À ce mot, le marchand releva la tête, et eut un singulier sourire. Frédéric, prenant l’occasion qui s’offrait de parler d’elle, ajouta timidement :

— Est-ce que je ne pourrai pas la voir ?

Elle était dans son pays, près de sa mère malade.

Il n’osa faire de questions sur la durée de cette absence. Il demanda seulement quel était le pays de Mme  Arnoux.

— Chartres ! Cela vous étonne ?

— Moi ? non ! pourquoi ? Pas le moins du monde !

Ils ne trouvèrent, ensuite, absolument rien à se dire. Arnoux, qui s’était fait une cigarette, tournait autour de la table, en soufflant. Frédéric, debout contre le poêle, contemplait les murs, l’étagère, le parquet ; et des images charmantes défilaient dans sa mémoire, devant ses yeux plutôt. Enfin il se retira.

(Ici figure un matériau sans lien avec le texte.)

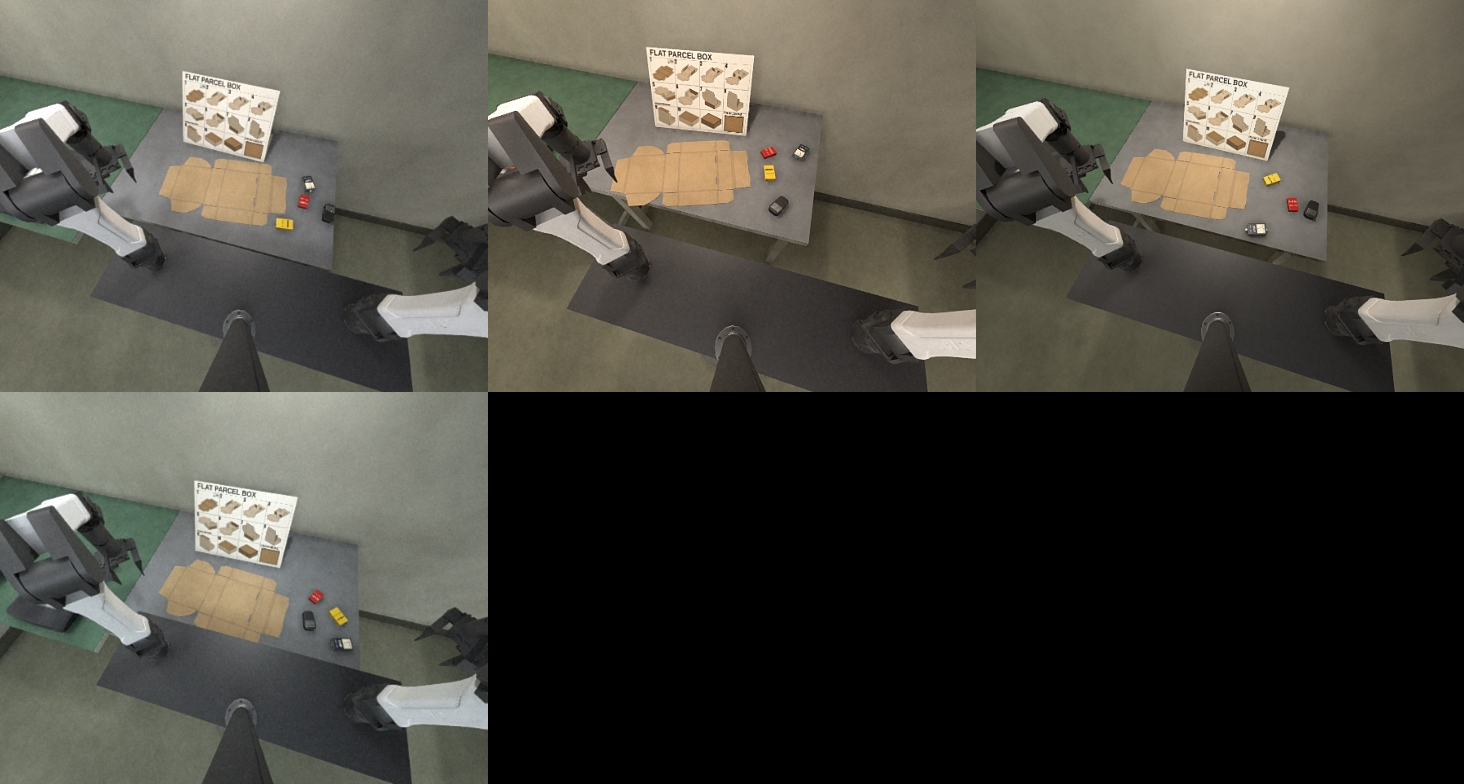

Un morceau de journal, roulé en boule, traînait par terre, dans l’antichambre ; Arnoux le prit ; et, se haussant sur la pointe des pieds, il l’enfonça dans la sonnette, pour continuer, dit-il, sa sieste interrompue. Puis, en lui donnant une poignée de main :

— Avertissez le concierge, s’il vous plaît, que je n’y suis pas !

Et il referma la porte sur son dos, violemment.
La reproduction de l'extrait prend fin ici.